In the spirit of the narration by the honourable Imam Ali:

Great faith is achieved through the resolution of complex problems.

I want to discuss this issue, one which has touched me personally, whether it be from watching my parents’ divorce, my friends, or myself.

Below is my humble attempt in offering advice to anyone who is divorced, going through a divorce, or knows someone going through a divorce.

Advice #1: Be strong

Although it is a reality that is difficult to acknowledge, we know that with every wedding we attend, a minimum of 50% will not make it over a given period. Although it is bittersweet, the truth is what will set you free. All suffer from every monumental move you make. Be it the couple or the couple’s families and friends. Seek God and remember he is the best of witnesses. How you act is a direct measure of your faith, so keep your faith in check.

Advice #2: Strive through the sensitivity

Instability and unrest are difficult realities to navigate during this anxious period. What was once a life-long plan has become a plan for damage control. Don’t be influenced by your family, friends or non-friends to damage the reputation, status or honour of the person you are divorcing or forcibly being divorced from.

Advice #3: Don’t abuse what you know

One of the key aspects of relationships are the secrets shared and the guards dropped. When you are separated, your emotional defence mechanisms will tempt you to reveal secrets once sacred between you both. It is immoral to reveal what you said between each other in confidence, what you expressed during physical intimacy and how you feel about the world and what it contains. Remember, you once used these things for closeness, don’t gamble your principles for what the evil in your inner self-demands of you.

Advice #4: Don’t become a bad person

Doing the wrong thing makes you a bad person, whether you like it or not. Your emotions aren’t an excuse for lying, exaggerating or taking what your ex-partner said or did out of context. We all rush to garner support through this difficult time. Trying to justify your decisions or thought-process can be a window to your guilt or lack of strength. Measure everything you say, because although it feels good temporarily, how you deal with your divorce means that’s what your inner-heart contains. In small communities, future prospects will know what you did and will not feel safe to enter a relationship with you. Beware.

Advice #5: Understand patience, then be it

If you suffer damaging rumours, lies or exaggerations don’t retaliate in kind. Instead, know that God promises to reveal what is hidden. Many times, I have seen my enemies fall at their own words. Whatever your religion, we all believe in a divine force that offers retribution to the bad, and recompense to the good. Both in this world and the next. Remember, there is light at the end of every tunnel.
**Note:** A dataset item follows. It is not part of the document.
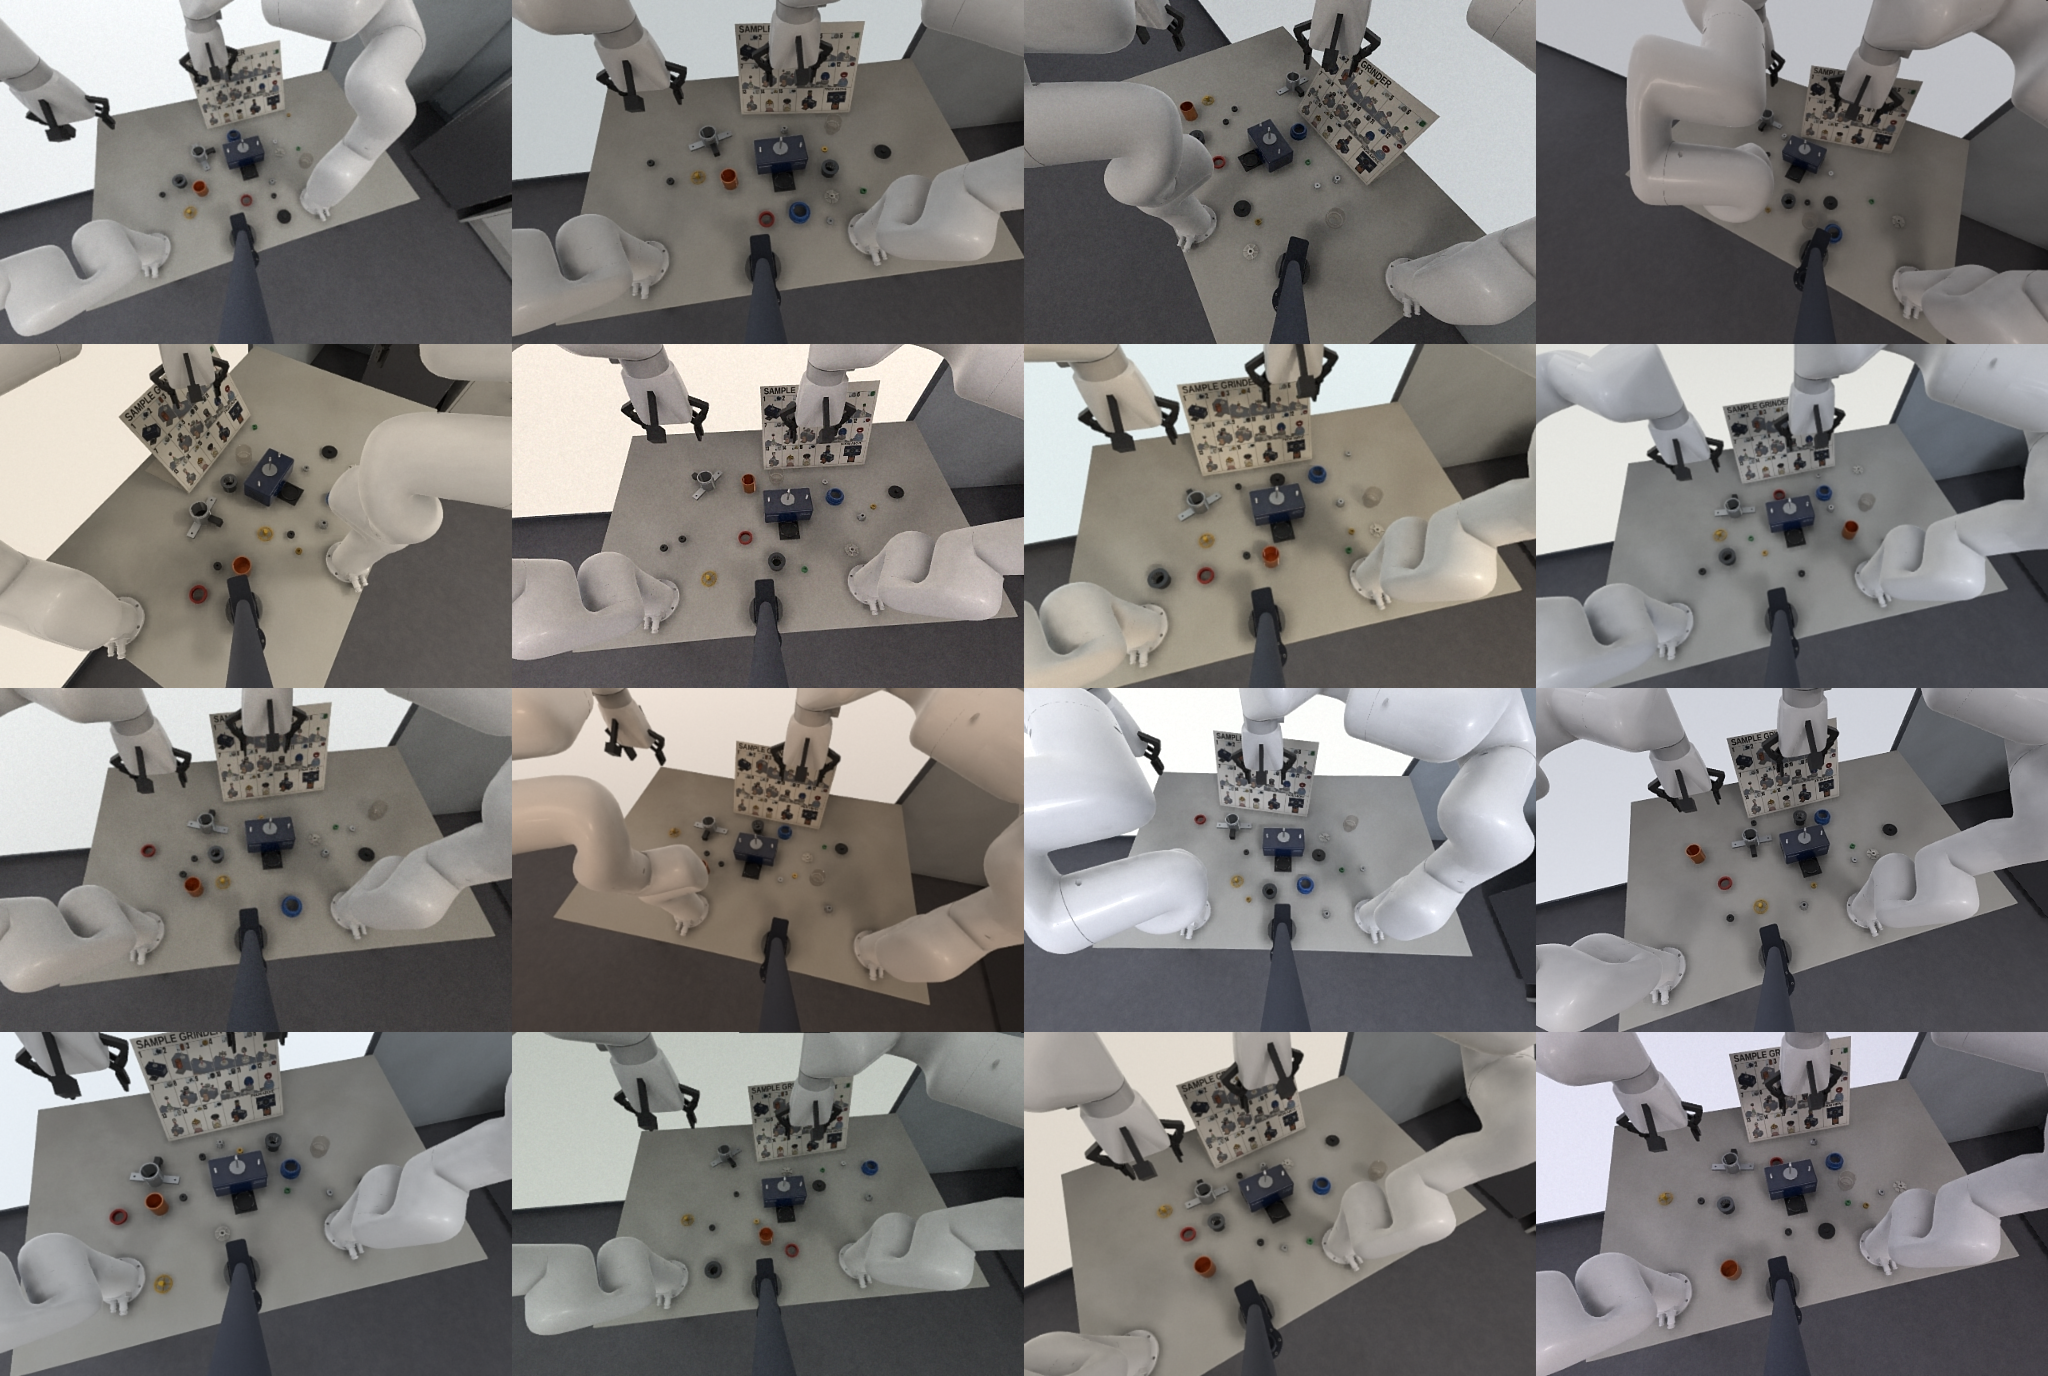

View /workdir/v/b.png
Advice #6: Don’t degrade your gender

Both men and women suffer equally. If society is stacked against you because of double-standards, it doesn’t justify hurting anyone because of their gender. Remember, men suffer too, but in secret. Men should not make indecent suggestions about the quality of her partnership or details of physical intimacy. You don’t know what she’s been through and the strides she’s made to ready herself for marriage. Don’t break her faith in the institution, it’s easier for you than it is her.

I hope these words settle in the hearts of all who have experienced or are experiencing divorce.